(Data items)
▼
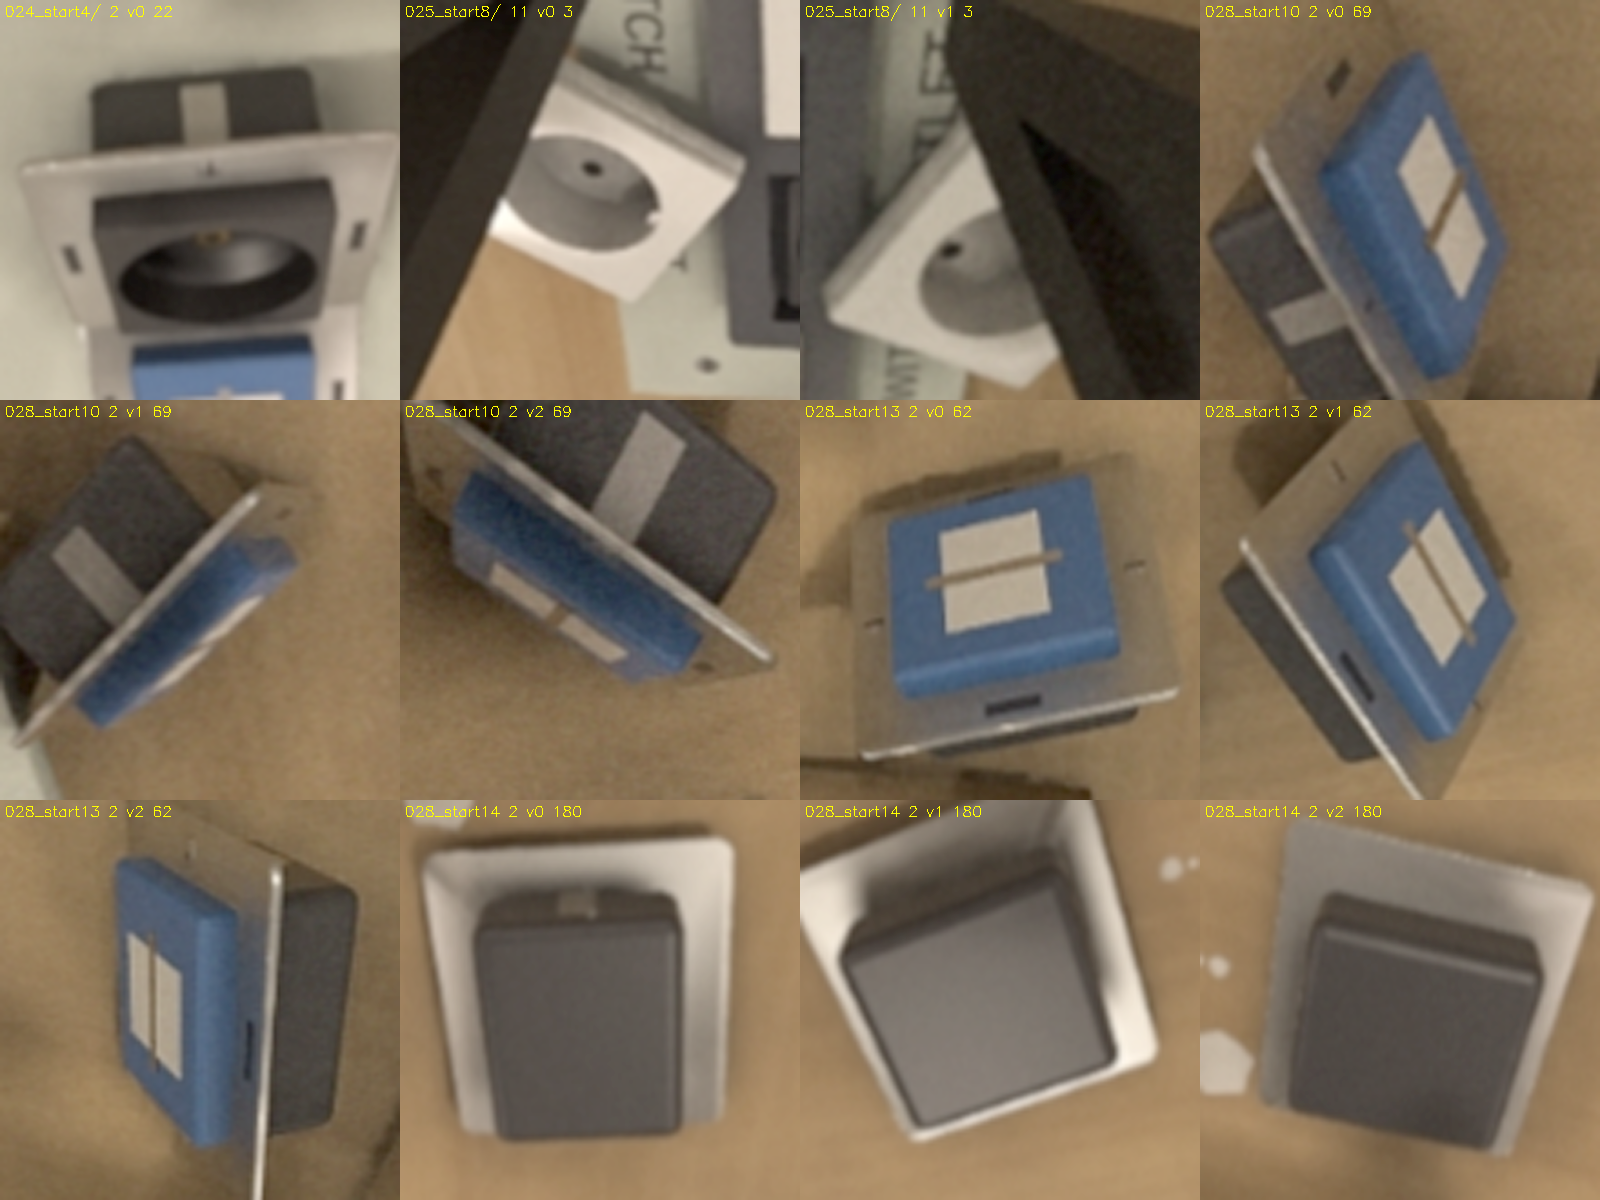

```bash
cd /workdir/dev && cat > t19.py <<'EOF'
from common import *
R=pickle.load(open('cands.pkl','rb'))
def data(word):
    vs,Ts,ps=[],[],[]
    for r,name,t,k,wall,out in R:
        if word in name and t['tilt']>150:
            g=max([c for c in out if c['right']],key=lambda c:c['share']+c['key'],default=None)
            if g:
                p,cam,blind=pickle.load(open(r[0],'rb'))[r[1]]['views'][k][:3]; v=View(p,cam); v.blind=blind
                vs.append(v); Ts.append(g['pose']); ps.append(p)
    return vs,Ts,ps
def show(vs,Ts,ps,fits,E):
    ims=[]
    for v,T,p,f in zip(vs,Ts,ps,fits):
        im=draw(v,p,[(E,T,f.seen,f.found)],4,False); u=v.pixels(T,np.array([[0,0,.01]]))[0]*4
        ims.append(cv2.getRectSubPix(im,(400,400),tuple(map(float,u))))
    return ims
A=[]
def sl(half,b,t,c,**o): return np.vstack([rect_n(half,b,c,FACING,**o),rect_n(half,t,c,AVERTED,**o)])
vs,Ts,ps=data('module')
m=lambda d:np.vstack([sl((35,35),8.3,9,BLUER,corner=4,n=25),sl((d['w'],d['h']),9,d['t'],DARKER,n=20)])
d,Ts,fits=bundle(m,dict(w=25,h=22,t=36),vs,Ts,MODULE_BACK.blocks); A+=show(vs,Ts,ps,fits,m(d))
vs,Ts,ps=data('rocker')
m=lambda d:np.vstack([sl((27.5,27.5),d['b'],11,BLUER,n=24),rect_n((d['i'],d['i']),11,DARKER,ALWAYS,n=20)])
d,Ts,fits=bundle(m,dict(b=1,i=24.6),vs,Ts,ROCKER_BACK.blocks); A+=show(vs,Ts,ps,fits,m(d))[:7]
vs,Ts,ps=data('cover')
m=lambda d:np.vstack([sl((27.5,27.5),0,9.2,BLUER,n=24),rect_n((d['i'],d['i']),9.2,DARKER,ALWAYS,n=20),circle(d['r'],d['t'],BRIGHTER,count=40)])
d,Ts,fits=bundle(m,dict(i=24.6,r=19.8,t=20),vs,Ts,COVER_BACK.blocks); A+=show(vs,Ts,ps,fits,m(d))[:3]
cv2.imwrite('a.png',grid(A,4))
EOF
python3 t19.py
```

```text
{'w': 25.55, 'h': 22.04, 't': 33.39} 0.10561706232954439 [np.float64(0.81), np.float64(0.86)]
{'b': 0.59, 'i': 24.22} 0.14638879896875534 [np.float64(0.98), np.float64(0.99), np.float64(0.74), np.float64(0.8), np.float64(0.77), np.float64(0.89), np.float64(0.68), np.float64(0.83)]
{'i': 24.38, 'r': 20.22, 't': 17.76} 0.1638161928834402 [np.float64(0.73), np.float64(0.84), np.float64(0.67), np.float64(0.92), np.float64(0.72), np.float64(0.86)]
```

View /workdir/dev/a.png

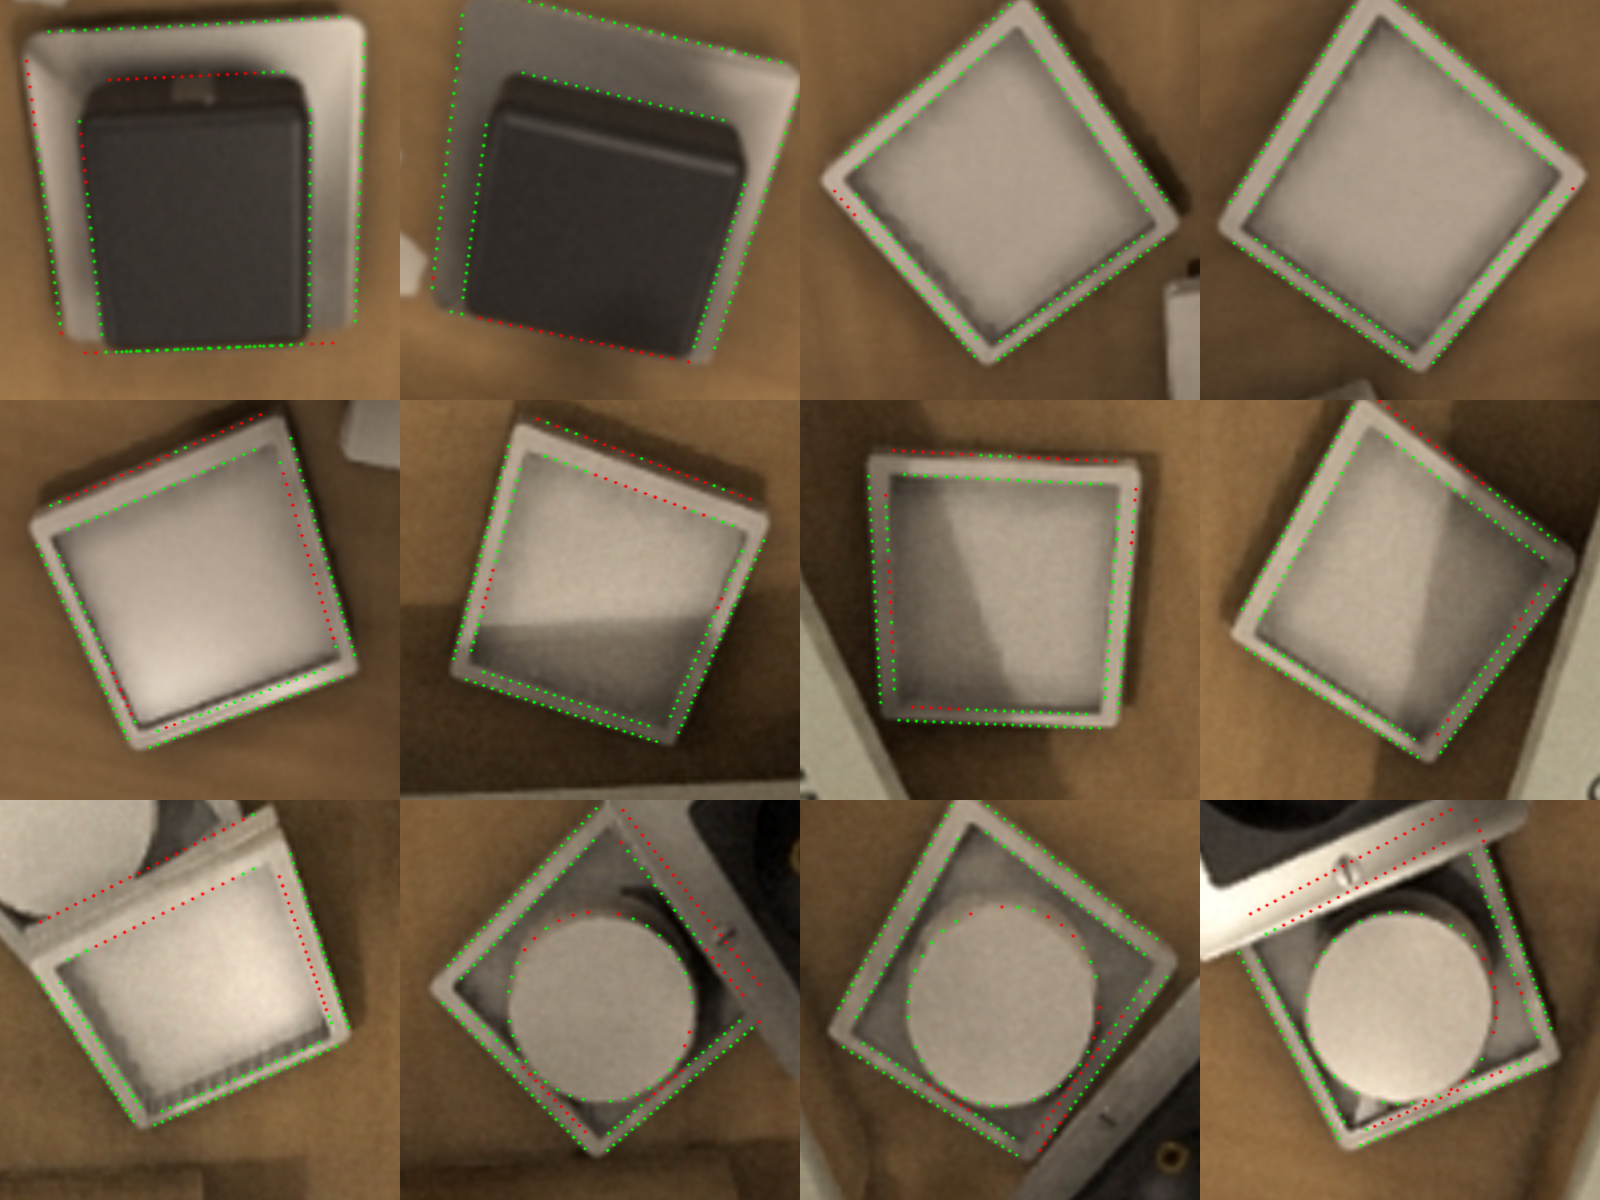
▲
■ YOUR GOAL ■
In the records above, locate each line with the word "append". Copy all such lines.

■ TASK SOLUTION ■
                vs.append(v); Ts.append(g['pose']); ps.append(p)
        ims.append(cv2.getRectSubPix(im,(400,400),tuple(map(float,u))))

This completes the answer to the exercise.